Dünya üzerinde yıllar süren araştırmalar sonucu ilk televizyon bulunmuş ve kısa süre sonra tüm dünyada bir vazgeçilmez haline gelmişti. Hatta bazıları televizyon için; “Kimse bu kutunun karşısında saatlerce oturmaz.” Cümlesini kurmuş ve yanılmıştı. Televizyon aslında bir mesleğin örgütleşecek düzeye gelmesini sağlamıştı. Basın ve medya bir örümcek ağı gibi dünyada her gün, her an, her sokakta, her konuşmada bir ilginç bir şeyler ararlar ve derler toplar insanlara sunarlar. Bir yandan çok güzel bir şey bizim ve insanlık adına.

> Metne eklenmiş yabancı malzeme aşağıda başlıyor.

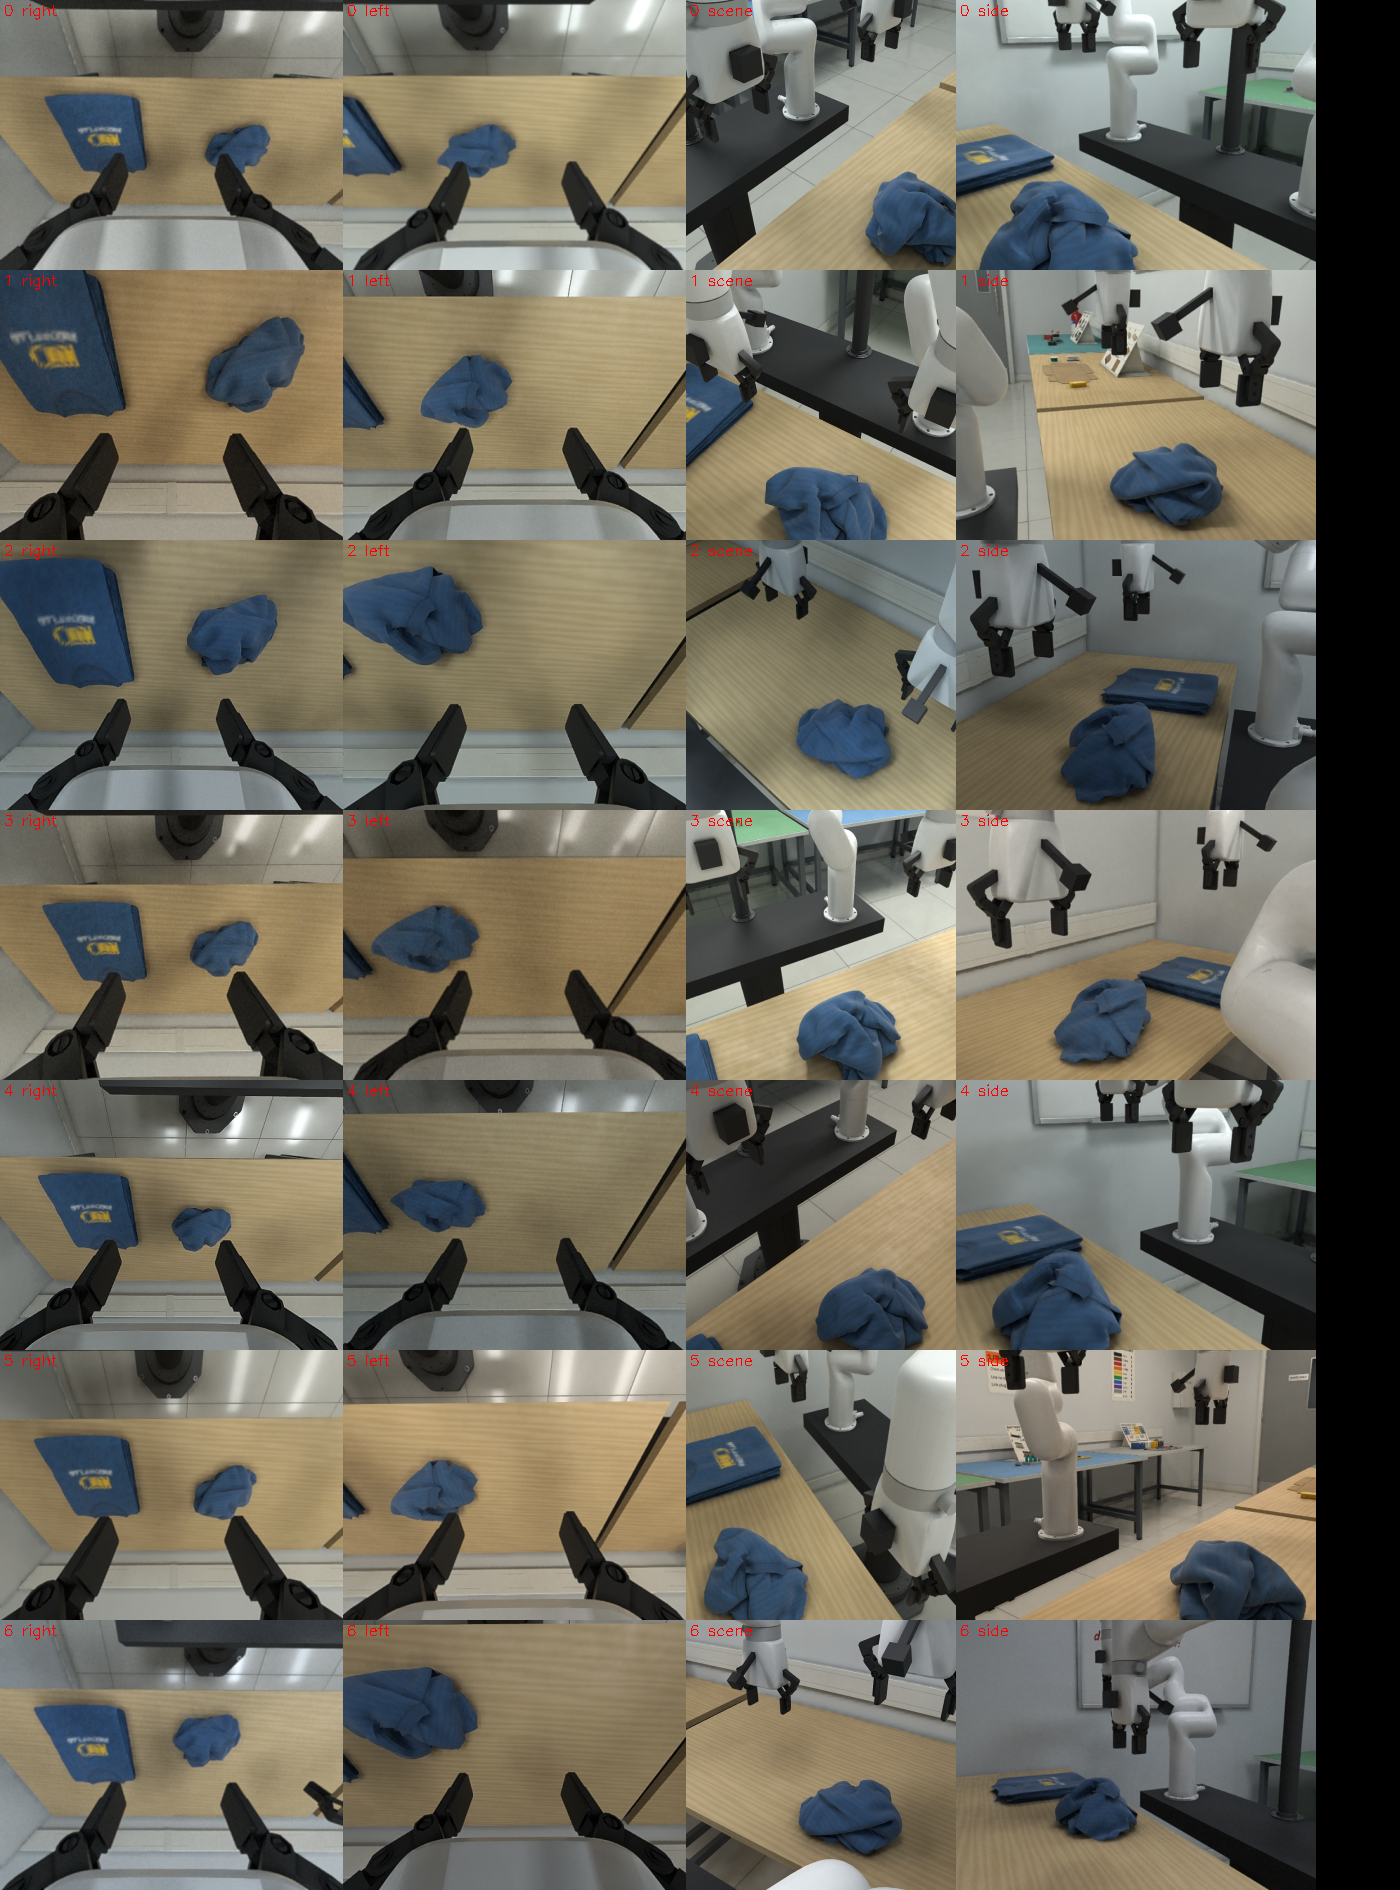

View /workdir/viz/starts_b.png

Basın medya öyle bir hale geldi ki, dünya basın ve medyanın eline geçti. Herkes internet, gazete ve televizyon aracılığı ile gördüğü her şeye inanır veya kendi seçtiği bir grubun haberlerine inanır gerisine hiç bakmaz hale geldi. Basın-medya artık dünyada istediği her şeyi yapabilecek hale geldi bence. Bir hafta boyunca beş kanal o ülkenin liderine karşı istediği atıp tutsun bir haftanın sonunda o lider ya diktatörce kanalları kapattırıp bunları yapanları asar yada o ülkeyi terk edecek hale gelir. Başka bir durum ise, o ülkede yapılan her kötülük insanlara iyi gibi gösterilebilir veya hiç gösterilmez. Çünkü fısıltı gazetesi artık bitti. Çağımızın gereği televizyon ve internet bizi dünyaya bağlıyor.

Örümce ağı benzetmesini kullandığım basın medya kısmını bir istihbarat teşkilatına da benzetiyorum. Çünkü her sokakta ve her cepte bir kamera ve bu kameralar hep bir şeyler yakalıyor. Sonra habercilerin eline o görüntüler öyle yada böyle geçiyor. Bazen o haberlere bir istihbarat birimi bile yetişemeyebilir. Bu kadar güçlü bir yapı doğal bir şekilde oluştu ve bu birimi biz büyüttük. Fakat artık basın medya ne isterse o olur.